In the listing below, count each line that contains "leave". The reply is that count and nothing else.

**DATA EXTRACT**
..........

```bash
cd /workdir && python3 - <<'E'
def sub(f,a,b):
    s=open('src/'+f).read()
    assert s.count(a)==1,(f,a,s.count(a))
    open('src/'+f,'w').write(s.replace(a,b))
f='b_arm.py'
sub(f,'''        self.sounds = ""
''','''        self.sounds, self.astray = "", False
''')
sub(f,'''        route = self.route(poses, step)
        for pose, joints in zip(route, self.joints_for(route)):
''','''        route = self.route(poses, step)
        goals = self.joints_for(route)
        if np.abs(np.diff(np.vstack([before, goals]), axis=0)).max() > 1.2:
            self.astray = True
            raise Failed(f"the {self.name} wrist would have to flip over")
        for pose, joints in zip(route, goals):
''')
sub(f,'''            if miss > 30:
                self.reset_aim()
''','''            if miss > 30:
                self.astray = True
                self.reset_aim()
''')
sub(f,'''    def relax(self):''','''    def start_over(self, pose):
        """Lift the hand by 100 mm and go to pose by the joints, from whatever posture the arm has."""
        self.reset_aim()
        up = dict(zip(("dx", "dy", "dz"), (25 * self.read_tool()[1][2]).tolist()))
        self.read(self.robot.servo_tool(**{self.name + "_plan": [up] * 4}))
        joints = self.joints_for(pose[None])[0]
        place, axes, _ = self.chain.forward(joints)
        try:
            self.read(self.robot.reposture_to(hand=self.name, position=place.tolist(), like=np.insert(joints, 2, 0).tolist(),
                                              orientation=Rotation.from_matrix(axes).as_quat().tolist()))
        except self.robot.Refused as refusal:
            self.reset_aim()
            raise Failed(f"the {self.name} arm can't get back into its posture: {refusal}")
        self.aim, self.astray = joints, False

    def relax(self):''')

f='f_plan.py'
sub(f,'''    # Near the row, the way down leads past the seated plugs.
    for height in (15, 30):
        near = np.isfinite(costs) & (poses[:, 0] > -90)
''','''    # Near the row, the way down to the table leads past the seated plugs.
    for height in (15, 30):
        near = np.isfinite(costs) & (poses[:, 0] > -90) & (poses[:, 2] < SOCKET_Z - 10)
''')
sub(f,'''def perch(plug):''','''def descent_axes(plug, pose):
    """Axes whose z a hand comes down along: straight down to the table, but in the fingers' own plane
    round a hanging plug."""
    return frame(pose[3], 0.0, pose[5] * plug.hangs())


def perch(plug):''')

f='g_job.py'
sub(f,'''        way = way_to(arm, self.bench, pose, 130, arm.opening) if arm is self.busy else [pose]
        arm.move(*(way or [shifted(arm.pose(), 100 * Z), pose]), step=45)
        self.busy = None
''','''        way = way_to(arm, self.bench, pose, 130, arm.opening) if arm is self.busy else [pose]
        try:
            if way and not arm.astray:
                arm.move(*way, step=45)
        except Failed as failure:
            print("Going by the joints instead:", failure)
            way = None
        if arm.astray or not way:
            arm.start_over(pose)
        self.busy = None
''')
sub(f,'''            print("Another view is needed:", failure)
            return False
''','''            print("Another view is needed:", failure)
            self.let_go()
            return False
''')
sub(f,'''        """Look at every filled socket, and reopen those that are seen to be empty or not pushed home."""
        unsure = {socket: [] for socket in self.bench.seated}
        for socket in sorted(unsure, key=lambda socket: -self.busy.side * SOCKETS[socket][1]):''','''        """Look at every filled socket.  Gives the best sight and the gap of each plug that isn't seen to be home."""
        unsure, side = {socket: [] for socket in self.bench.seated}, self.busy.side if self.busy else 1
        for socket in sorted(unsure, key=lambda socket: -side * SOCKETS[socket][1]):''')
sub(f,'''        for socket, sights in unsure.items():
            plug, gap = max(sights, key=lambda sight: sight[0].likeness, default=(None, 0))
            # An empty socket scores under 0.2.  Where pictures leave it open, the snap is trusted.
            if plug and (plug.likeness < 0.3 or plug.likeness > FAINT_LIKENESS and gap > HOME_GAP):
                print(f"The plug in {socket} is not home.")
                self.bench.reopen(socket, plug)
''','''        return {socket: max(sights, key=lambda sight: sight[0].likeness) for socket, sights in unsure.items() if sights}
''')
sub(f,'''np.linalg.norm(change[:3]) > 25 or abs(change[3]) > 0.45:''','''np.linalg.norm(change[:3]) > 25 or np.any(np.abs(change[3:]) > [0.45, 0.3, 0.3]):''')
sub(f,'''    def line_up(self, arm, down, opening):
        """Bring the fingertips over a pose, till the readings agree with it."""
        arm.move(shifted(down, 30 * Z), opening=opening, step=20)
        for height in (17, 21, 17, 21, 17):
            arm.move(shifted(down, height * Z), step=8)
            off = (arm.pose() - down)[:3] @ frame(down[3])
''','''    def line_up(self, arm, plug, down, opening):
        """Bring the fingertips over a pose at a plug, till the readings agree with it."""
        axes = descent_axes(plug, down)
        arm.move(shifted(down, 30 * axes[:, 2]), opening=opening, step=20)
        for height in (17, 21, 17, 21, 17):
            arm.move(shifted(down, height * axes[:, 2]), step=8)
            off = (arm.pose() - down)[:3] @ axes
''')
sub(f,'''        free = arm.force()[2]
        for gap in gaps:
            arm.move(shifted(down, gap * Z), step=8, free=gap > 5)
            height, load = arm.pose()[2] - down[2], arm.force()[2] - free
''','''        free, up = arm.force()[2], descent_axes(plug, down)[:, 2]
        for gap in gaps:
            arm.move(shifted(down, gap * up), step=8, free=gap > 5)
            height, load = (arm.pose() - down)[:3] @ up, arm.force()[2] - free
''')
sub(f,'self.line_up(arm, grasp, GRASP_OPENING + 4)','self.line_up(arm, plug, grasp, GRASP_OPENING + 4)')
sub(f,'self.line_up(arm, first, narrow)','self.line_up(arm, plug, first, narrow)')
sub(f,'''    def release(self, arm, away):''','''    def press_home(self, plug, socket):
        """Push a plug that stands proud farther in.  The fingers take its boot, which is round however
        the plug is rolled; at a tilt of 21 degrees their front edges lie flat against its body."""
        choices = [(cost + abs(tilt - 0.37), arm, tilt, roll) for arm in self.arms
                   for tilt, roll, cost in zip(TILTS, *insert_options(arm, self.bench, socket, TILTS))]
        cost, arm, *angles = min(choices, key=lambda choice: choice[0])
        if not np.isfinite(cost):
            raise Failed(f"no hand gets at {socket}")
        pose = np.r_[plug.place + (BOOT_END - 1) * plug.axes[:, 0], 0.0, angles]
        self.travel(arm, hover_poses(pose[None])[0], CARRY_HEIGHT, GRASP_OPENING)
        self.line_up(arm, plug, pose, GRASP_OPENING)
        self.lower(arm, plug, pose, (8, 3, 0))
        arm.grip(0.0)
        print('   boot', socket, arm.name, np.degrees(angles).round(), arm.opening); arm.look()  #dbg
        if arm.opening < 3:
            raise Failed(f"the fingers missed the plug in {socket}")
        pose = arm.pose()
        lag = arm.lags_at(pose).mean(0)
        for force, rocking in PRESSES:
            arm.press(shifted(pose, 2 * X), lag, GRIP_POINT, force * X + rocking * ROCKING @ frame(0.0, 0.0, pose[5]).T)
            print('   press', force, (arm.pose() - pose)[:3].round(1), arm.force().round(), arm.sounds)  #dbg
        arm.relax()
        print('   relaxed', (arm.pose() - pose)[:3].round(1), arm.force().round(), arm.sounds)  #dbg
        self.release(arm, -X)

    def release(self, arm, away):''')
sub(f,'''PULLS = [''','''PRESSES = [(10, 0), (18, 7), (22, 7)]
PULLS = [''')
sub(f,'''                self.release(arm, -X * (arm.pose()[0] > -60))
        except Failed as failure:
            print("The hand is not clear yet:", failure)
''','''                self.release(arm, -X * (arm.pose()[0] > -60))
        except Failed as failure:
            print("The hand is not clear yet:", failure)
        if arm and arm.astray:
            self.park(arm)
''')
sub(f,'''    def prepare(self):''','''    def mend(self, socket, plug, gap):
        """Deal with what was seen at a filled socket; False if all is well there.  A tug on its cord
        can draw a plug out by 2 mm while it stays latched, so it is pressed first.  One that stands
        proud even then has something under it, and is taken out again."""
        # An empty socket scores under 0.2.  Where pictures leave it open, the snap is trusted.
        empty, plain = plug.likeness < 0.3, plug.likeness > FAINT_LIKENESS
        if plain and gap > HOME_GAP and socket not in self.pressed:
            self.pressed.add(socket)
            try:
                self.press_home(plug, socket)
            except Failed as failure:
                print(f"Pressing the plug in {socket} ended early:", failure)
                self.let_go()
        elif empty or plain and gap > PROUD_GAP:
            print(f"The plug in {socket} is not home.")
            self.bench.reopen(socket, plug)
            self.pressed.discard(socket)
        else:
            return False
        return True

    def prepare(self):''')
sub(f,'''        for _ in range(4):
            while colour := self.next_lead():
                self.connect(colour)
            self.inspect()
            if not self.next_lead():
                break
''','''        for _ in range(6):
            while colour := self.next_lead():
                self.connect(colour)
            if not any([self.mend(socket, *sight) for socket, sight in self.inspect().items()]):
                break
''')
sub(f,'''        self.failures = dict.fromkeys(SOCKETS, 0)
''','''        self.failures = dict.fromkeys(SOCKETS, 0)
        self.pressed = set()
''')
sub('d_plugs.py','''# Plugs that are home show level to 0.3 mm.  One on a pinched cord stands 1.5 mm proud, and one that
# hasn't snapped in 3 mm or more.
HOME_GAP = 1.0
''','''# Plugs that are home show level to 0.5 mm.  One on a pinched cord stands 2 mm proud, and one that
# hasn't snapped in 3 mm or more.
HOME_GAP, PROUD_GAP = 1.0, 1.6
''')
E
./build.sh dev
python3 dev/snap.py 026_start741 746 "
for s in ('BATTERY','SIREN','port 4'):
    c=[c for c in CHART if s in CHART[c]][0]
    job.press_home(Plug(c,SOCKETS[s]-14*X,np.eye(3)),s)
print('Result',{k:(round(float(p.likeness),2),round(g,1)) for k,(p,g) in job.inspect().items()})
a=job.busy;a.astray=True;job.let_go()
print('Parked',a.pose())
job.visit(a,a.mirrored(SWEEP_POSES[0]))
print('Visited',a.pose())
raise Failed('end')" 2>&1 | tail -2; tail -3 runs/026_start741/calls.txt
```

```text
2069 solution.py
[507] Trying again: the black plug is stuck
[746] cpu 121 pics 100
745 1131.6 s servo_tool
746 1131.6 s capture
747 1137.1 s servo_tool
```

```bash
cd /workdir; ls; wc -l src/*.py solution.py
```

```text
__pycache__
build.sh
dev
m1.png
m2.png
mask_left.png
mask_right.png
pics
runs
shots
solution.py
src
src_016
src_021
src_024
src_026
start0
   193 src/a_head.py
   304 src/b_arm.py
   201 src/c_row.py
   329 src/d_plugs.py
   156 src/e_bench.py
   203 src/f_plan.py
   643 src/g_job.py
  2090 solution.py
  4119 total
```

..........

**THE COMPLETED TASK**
2